Thursday, January 17, 2002
Calgary's News & Entertainment Weekly
FFWD Weekly
MR. SMUTTY
by FFWD Staff
Jokes, on me
88 punchlines about 44 men, women & shark pups

Let us mince neither words nor meat: I’m a busy fellow. I’ve got places to go, bike-gang bigwigs to gladhand, etcerooni. And so I offer you: punchlines! punchlines! punchlines! Match the punchline w/ the correct setup (below), and you just might win something like a prize! Or not! This will be fun, consarnit.

Setup #1: Pregnancy is always a load of laffs (morning sickness, epidurals), and mysterious "virgin pregnancies" (morning sickness, epidurals, God’s gentle touch late one nite) even more so. And so it is w/ no-small glee that I pass on the following tidbit: a N_br_sk_ aquarium reports their first virgin birth of the year. One of 3 lady bonnethead sharks, bunkmates (sans male bonnethead) since infancy, gave birth to a healthy pup over the holidays. (Note: a passing stingray killed the pup mere hours after its miraculous birth, dulling the story’s shine. Nature may be many things, but sentimental it ain’t.) Scienticians are stumped: which of the 3 sharks cranked out the kid, and who’s the daddy? Altho a dude shark does share the same tank as the toothy ladies, it’s of the "epaulet shark" variety. An unnamed source said an epaulet shark enjoying intercourse w/ a bonnethead shark is unlikely, comparable to a Chihuahua sexifying a St. Bernard. (The same source next suggested sev’ral Web sites featuring footage of hot Chihuahua-St.B action. I, in turn, shuddered.) Researchers believe the offending sperm must’ve come from somewhere other than the epaulet... but where? They hope DNA testing will solve this paternity puzzle. On an interesting zoological sidenote, the myopic pup was born w/ an uncharacteristic feature: a shock of bright red curly hair.

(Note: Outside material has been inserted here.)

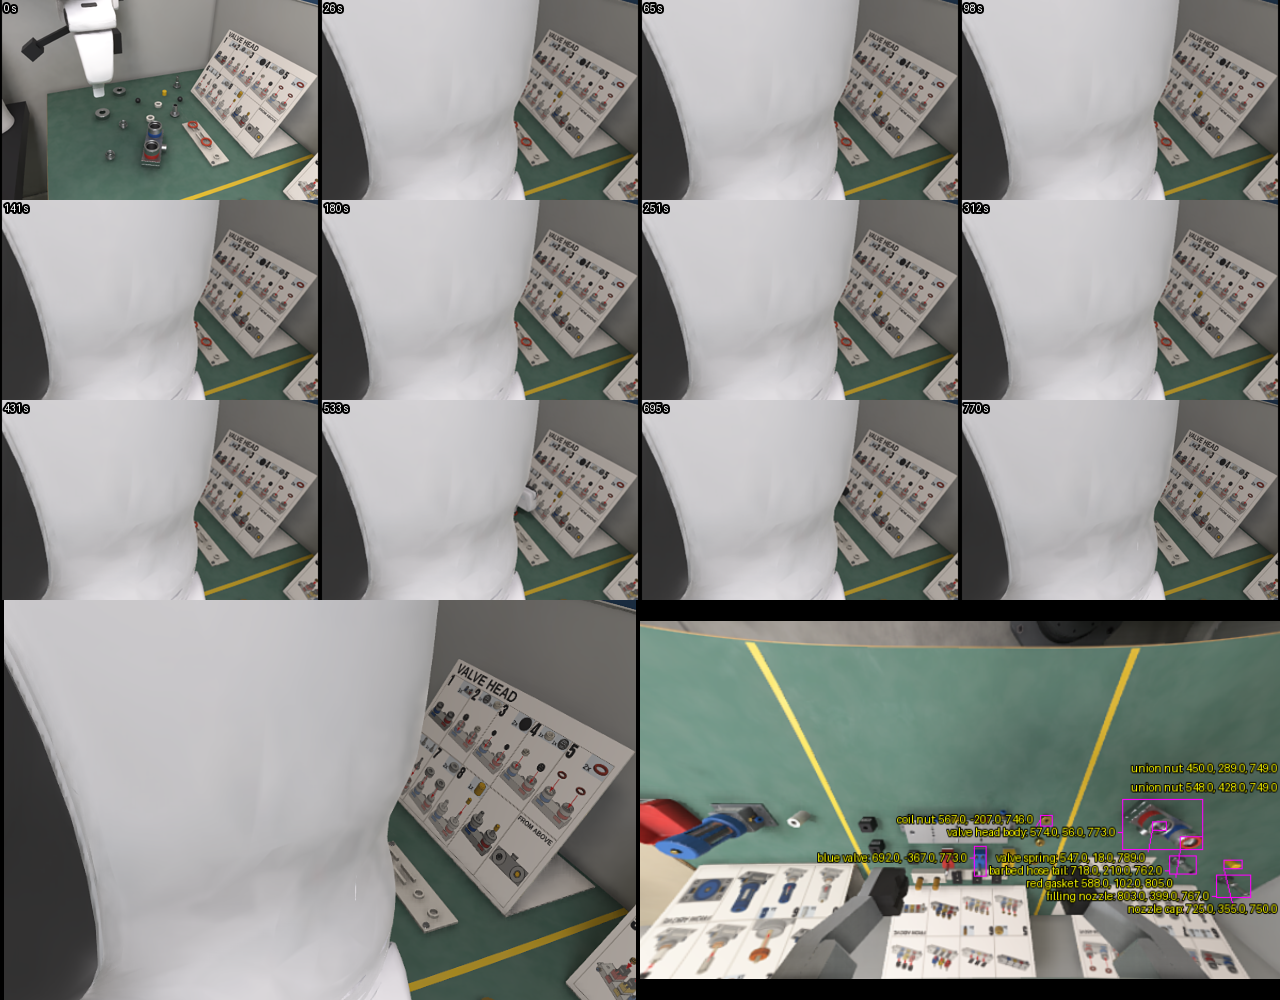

Setup #2: More preggo-laffs? Indeed! A hospital in L_nd_n, where people should really know better, rang in the New Year by advising 6 elderly men that they are pregnant. The error stems from a malfunctioning new computer notification system, intended to automatically inform patients of postponed surgery. "I’m confident we’ve now worked out the ‘bugs,’ so to speak," said a hospital administrator. She started to add something about "these things happen," but cut the press conference short upon learning her vasectomy operation had been unexpectedly moved up to that afternoon. Most of the men who received the pregnancy notices, many of whom are barely squeaking by on small pensions, were relieved to learn of the error. Some, however, expressed disappointment. "Truth be told, I was kinda looking forward to hearing the pitter-patter of a bald, toothless, crabby diapershitter," said one man.

Setup #3: Three cheers (huzzah! hooray! word up!) for recycling. And three more cheers (yippee! yahoo! go suck a lemon!) for an exciting new recycling initiative coming out of merry olde Th__l_nd. Already one of Asia’s most popularest golfing destinations (motto: "Come for the duffing, stay for our flagrant disregard for international copyright laws"), Th__l_nd has just announced plans for a new tri-country golf course, built on booby-trapped terrain overlapping the borders of C_mb_d__ and L__s. Much in the way juice-boxes are magically transformed into park benches, this dangerous patch of heavily land-mined paradise is set to become a top-notch tour attraction. "We feel the new course will offer the world-weary golfer a level of excitement currently missing from the sport," said the usual unnamed spokesperson. "It will also radically redefine the terms ‘hazard’ and ‘handicap.’"

Punchline A: "I don’t know why everyone’s making such a big deal out of all this," said the aquarium president, adjusting his Coke-bottle glasses whilst running his fingers thru a full head of bright red curly hair.

Punchline B: Initial plans call for the course to feature 27 holes, but this will likely change as more & more golfers find themselves chasing wayward balls into the explosive rough.

Punchline C: "That is, other than me."